Welsh is still alive, but only with political backing. Politics are fickle,
and someday these feel-good ethnic policies that support minority languages
are likely to disappear.
> > I'm betting on Spanish to have the
> > longest staying power.
>
> I see - altho there are far more speakers of Chinese and of
> Hindi than there are of Spanish? Do you really think these
> people with their long history will supinely give way to
> English? Also I find it very difficult to imagine that the
> Arabic speaking world will simply keep Arabic for reciting
> the Qur'an and use English among themselves as their daily language.
Mainly because Latin America has a lot of monoglots and seems to be the
slowest in accepting English.
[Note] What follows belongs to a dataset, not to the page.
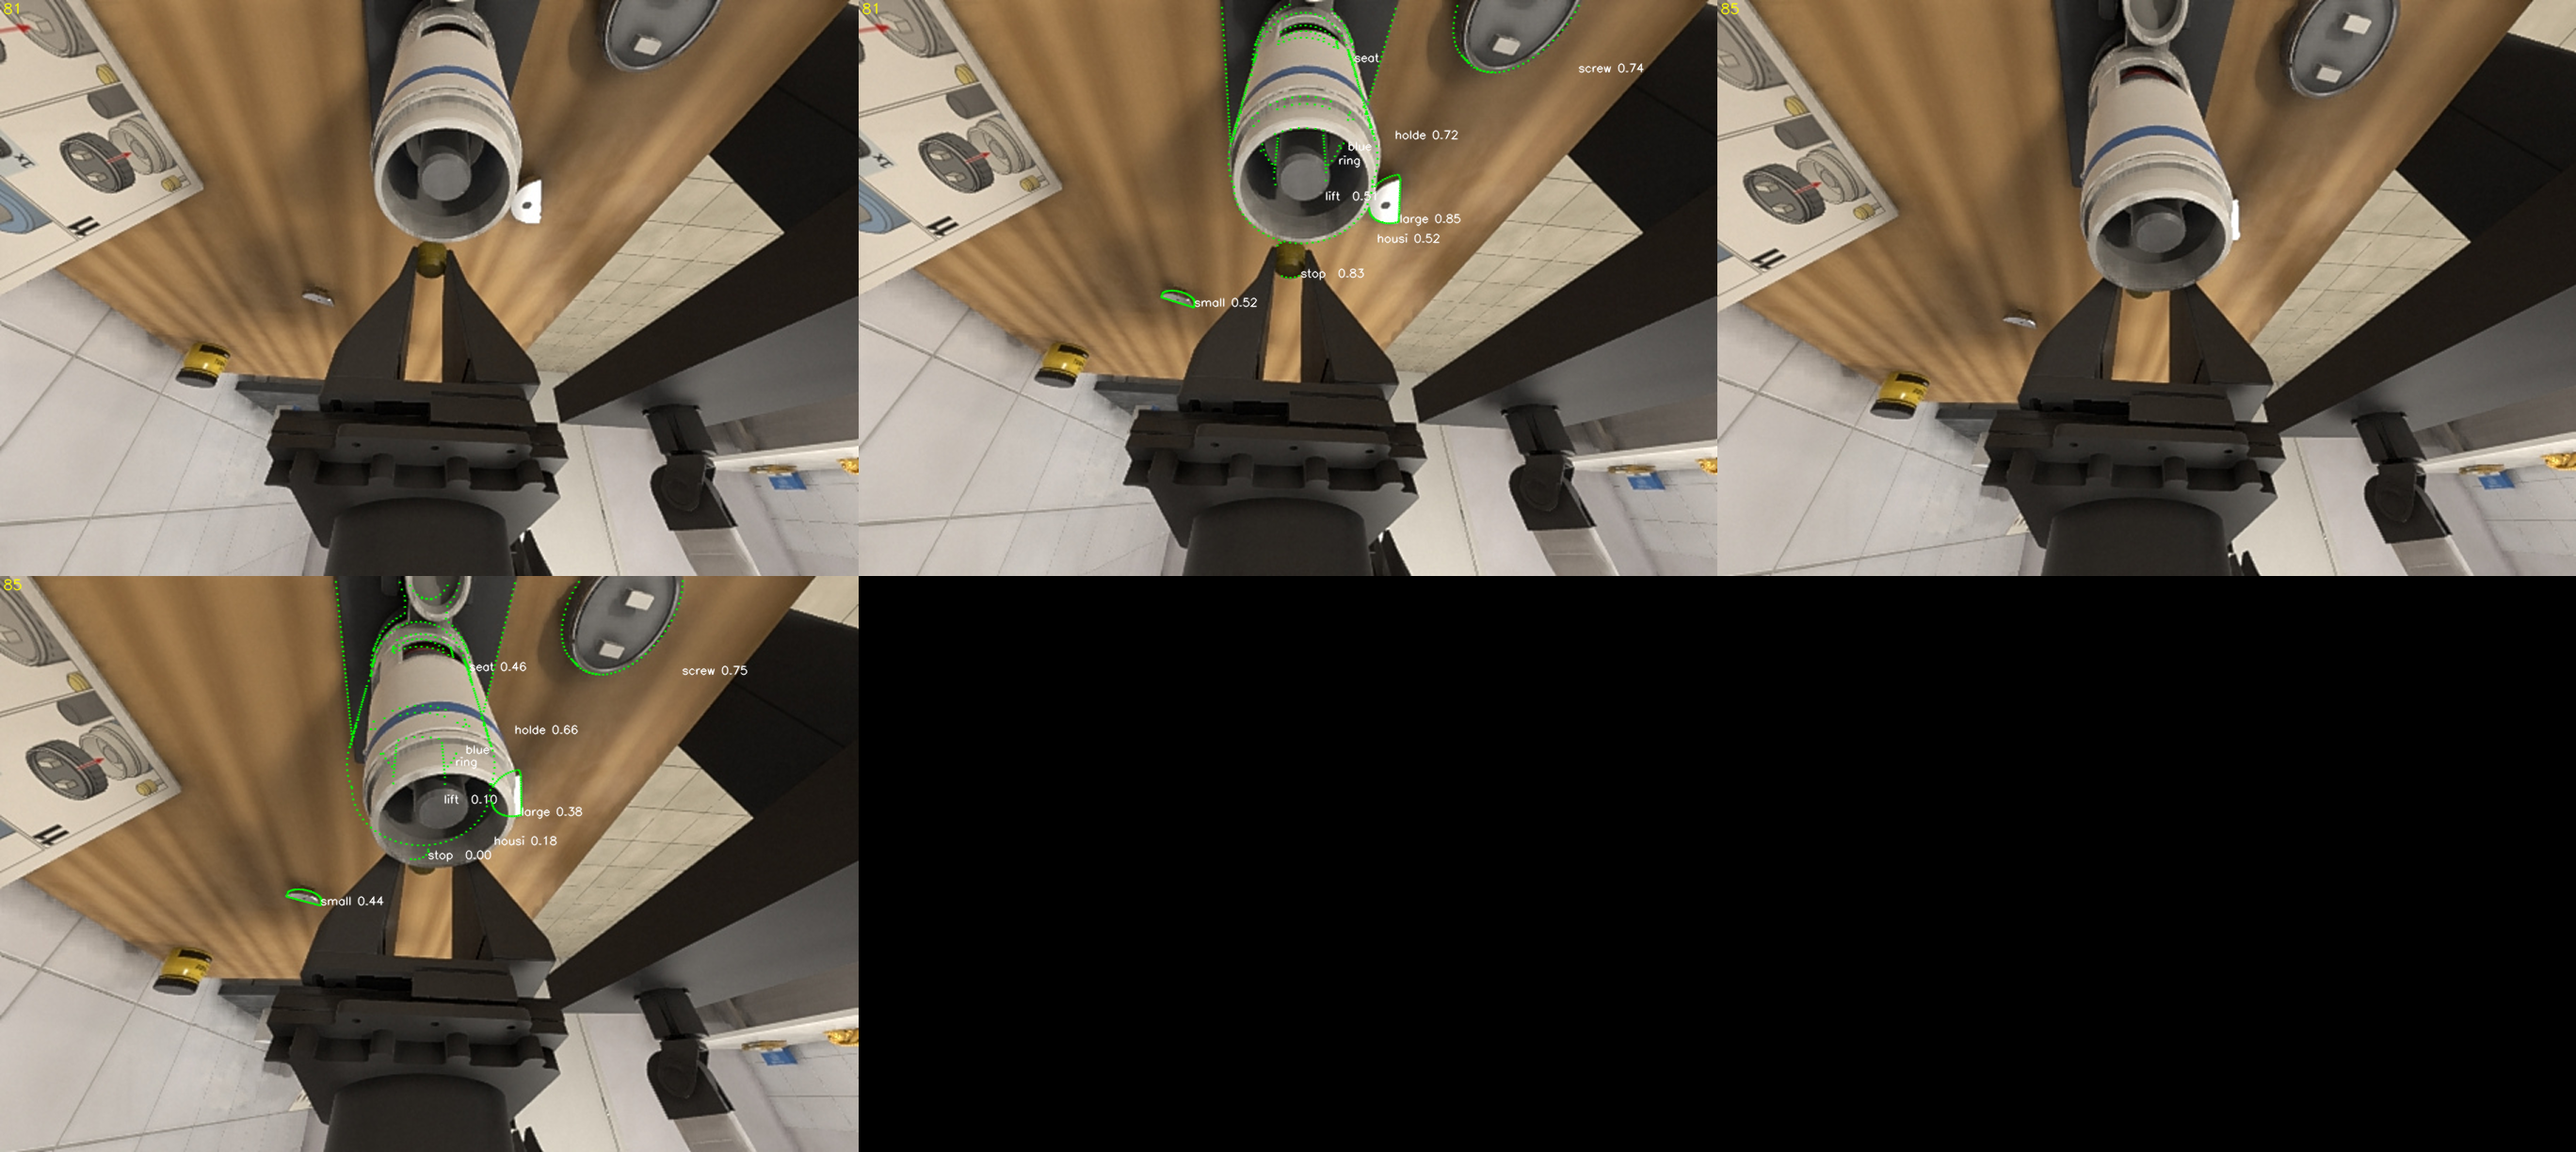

Nations like India and China are already on
the English bandwagon.
I would expect the liturgical languages to remain "alive" but only the
academic context, something like Ancient Hebrew is today. I wouldn't expect
it to survive as an L1.
> No - I suspect the world will remain multilingual, tho the
> number of languages will probably decline.
It's already declining, it's just a matter of how long it will take to get
down to 1.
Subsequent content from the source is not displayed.